Ciepło
Deszcz był nie tylko gwałtowny, ale także długotrwały. Ludzie powoli zaczęli wracać do życia, z dziurawych bądź pękniętych rynien zaczęły lać się strumieniami brudy z dachów. Kilka zapchanych studzienek nie zebrało wody i powstały gigantyczne jeziora szlamu. Wszystko jednak wraca do normy a deszcz, z czasem coraz rzadszy na krótką chwilę stał się częścią krajobrazu wielkiego, tętniącego życiem miasta.
W takiej właśnie chwili Natalia wyszła z domu i zaczęła iść w stronę centrum. Nie miała parasola, ani w ogóle niczego co ochroniło by ją przed deszczem czy wiatrem. Jej cienka bawełniana bluza szybko przemokła, tak więc w ogóle nie zakładała kaptura. Po chwili spodnie miała mokre aż do kolan. Po twarzy ciekły jej strumieniami krople wody, zatrzymując się na nosie i brwiach i kapiąc dalej i dalej. Czasem jakaś kropla spływała poza kołnierz czy dekolt. Wiatr rozwiewał te kosmyki jej brązowych włosów które nie były upięte. Tak doszła aż na obszerny plac, równo wyłożony kostką brukową. Stała przed nim chwilę i zapatrzyła się na pewną osobliwą postać.

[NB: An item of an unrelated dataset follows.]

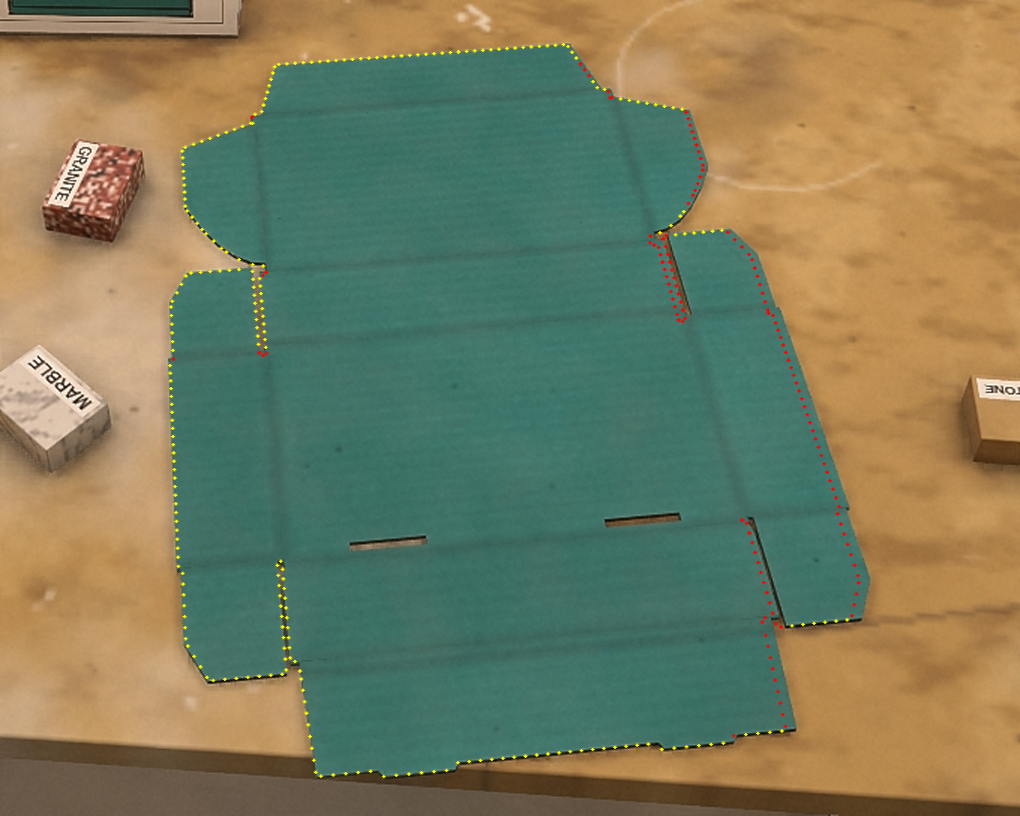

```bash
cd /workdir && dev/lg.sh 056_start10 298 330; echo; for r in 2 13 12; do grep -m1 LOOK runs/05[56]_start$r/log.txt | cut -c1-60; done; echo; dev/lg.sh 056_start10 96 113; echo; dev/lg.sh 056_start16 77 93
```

Był nią młody chłopak, który zdawało się rozpiętą marynarką łapał krople deszczu. Był już cały przemoczony, musiał więc iść od momentu, kiedy burza i ulewa uderzyły ze swą pierwszą zajadłością. Podobnie jak ona nie miał nakrycia głowy i wręcz umyślnie zdawałoby się przechodził przez największe kałuże wody zebranej w dziurach chodnika. Czasem nawet przechodził pod strumieniami wody lejącej się z dachów.
- Nie mam parasola.
- A po co ci parasol? - zapytała.
- Nie wiem, ale odczułem chęć potrzymania nad tobą parasola, żebyś bardziej nie zmokła.
- Ale ja uwielbiam deszcz - powiedziała Natalia posyłając mu spojrzenie prosto w jego jasnoniebieskie oczy.
- Mówiąc szczerze, ja też. Dlatego w ogóle nie brałem go z domu. Jesteś cała mokra.
- Chciałabym dziś spełnić jedno ze swych marzeń.
- Jakie?
- Pobiegaj ze mną po tym placu. Boso - i nim obejrzał się, ani chwilę chociaż zastanowił, zobaczył jak dziewczyna której w ogóle nie znał, rozbiera swoje czarne adidasy, białe skarpetki, podwija dżinsy aż po kolana i bosymi, ładnymi stopami zaczyna przesuwać po mokrej, nierównej nawierzchni obszernego miejskiego placu. I chociaż sam nie wiedział po co to robi, rozsznurował swoje buty i pobiegł za nią.